All-new Website Design
We have recently launched our completely redesigned website. Please visit Fredphillipsconsulting.com to check out many of our past and present projects, videos, publications and other exciting news about the work FPC is doing.
FPC is Moving!
After 20 years of business in Flagstaff, Arizona-based Fred Phillips Consulting will be moving its main headquarters to Ouray, Colorado in November 2020. We are excited about the move and looking forward to continuing to serve the southwest. Our Flagstaff, Arizona office will continue to operate as it has for decades.
Miradores Mitigation
Early 2019, Fred Phillips Consulting took part in the design and planning of a 1,150 acre Permittee-Responsible Mitigation project near Harlingen, Texas. The project included creating over 350 acres of “pothole” wetland and the enhancement and creation of 800 acres of coastal prairie and mesquite thorn-scrub habitat. FPC was particularly excited to play a role in the preservation/establishment of habitat for the endangered ocelot, jaguarundi, and Aplomado falcon.
The work included vegetation and topography surveys and developing site revegetation, grading, and long term monitoring plans. The firm was also responsible for procuring the plant materials, construction team, and contractors for exotic plant control, seed and tree planting, and land grading. When completed, this sizeable project will be a model for precipitation-fed “pothole” wetlands and thorn-scrub restoration in the Lower Rio Grande River.
Springerville
The year started with a bang.

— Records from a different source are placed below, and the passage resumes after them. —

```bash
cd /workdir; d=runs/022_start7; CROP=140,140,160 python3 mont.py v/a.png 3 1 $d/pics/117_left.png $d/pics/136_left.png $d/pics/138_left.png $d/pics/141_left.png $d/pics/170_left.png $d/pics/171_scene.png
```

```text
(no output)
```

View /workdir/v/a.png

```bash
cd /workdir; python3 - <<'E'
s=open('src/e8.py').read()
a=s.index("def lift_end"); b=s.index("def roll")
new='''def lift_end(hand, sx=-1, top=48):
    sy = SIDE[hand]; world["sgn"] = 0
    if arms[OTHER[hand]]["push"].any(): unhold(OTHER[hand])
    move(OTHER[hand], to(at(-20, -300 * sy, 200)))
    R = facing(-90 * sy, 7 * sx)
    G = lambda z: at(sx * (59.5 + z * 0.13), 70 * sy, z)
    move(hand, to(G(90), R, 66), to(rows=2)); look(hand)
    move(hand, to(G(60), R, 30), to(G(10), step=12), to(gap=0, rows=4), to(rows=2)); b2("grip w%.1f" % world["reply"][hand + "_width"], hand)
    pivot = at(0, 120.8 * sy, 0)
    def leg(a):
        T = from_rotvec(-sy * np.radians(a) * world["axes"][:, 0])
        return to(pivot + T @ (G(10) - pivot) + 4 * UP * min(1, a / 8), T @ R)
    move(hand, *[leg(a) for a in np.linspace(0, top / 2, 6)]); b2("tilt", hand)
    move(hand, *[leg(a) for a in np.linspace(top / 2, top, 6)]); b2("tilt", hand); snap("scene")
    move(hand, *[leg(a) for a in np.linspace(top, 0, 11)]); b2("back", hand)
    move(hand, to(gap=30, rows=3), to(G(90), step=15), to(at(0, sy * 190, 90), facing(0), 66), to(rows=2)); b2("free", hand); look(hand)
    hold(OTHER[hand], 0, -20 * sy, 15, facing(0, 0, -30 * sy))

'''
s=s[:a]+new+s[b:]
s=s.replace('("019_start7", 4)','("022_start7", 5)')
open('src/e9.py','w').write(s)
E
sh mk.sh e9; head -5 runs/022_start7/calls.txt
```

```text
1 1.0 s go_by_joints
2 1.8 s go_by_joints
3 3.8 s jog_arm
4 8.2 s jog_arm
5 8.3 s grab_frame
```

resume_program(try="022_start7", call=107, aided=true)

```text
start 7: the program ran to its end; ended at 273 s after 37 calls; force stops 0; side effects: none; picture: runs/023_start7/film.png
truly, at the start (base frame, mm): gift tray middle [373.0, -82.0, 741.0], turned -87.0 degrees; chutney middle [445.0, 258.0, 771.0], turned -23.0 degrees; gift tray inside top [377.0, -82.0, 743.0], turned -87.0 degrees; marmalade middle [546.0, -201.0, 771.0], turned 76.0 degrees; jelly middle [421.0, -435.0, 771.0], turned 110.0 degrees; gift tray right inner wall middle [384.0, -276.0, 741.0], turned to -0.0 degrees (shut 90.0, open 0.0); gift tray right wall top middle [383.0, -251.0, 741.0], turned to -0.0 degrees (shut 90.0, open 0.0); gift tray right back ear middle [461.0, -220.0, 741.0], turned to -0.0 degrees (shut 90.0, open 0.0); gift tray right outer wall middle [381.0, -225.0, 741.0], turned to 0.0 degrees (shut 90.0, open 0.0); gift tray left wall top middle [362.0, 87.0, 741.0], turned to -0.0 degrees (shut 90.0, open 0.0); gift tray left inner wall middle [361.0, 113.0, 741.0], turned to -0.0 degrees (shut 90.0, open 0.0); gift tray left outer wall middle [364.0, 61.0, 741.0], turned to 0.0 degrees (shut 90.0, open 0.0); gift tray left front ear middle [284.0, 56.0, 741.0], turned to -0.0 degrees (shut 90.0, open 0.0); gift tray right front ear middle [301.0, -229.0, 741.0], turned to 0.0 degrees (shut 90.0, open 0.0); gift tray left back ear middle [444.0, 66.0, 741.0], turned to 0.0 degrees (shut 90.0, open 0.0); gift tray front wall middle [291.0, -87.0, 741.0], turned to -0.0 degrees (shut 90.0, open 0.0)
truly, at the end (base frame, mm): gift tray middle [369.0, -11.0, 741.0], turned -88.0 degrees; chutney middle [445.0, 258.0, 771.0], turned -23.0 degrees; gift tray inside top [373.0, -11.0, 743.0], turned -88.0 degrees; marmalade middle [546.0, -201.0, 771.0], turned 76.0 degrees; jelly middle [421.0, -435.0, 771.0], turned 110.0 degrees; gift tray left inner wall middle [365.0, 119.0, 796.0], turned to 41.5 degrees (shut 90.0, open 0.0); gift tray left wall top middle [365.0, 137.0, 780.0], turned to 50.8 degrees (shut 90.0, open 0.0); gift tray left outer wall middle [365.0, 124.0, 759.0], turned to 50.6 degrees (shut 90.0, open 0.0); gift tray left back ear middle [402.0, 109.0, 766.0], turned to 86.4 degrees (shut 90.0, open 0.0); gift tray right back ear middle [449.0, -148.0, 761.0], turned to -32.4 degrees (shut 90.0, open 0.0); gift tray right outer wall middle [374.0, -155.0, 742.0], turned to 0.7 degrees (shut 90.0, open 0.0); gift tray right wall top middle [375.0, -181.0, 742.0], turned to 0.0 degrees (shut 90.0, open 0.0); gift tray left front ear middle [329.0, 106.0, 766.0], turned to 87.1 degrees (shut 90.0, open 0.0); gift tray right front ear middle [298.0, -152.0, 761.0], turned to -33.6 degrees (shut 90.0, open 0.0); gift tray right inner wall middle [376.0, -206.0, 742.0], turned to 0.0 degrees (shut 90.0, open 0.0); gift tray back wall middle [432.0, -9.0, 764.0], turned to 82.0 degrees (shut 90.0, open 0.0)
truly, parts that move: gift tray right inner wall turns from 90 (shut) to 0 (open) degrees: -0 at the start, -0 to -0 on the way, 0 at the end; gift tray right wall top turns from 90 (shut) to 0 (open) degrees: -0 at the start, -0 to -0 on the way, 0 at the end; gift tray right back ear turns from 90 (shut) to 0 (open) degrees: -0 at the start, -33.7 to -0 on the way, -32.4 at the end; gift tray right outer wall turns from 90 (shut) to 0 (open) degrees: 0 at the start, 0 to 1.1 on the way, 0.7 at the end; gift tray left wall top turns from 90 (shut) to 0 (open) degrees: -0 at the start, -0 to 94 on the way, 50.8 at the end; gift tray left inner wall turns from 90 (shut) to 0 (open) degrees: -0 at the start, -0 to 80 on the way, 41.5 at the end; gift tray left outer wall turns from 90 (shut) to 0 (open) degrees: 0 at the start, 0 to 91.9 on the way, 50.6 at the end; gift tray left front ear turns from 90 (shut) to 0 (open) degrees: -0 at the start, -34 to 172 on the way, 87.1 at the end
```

Under the direction of Oxbow Ecological Engineering, Fred Phillips Consulting worked together to scout, assess, and design restoration plans for three wildlife parks in the mountainous Springerville, Arizona area: Wenima Wildlife Area, Becker Lake Wildlife Area, and Sipe White Mountain Wildlife Area. All three are experiencing the usual trio of suspects: Erosion, exotic plant invasion, and sediment pollution.
The Arizona Game and Fish Department targeted these parks as ideal focal points for restoration efforts and bolstering endangered, endemic species populations. Oxbow Ecological Engineering led the Spring analysis efforts with FPC, taking detailed drone footage that augmented the on-ground soil and salinity data assessments.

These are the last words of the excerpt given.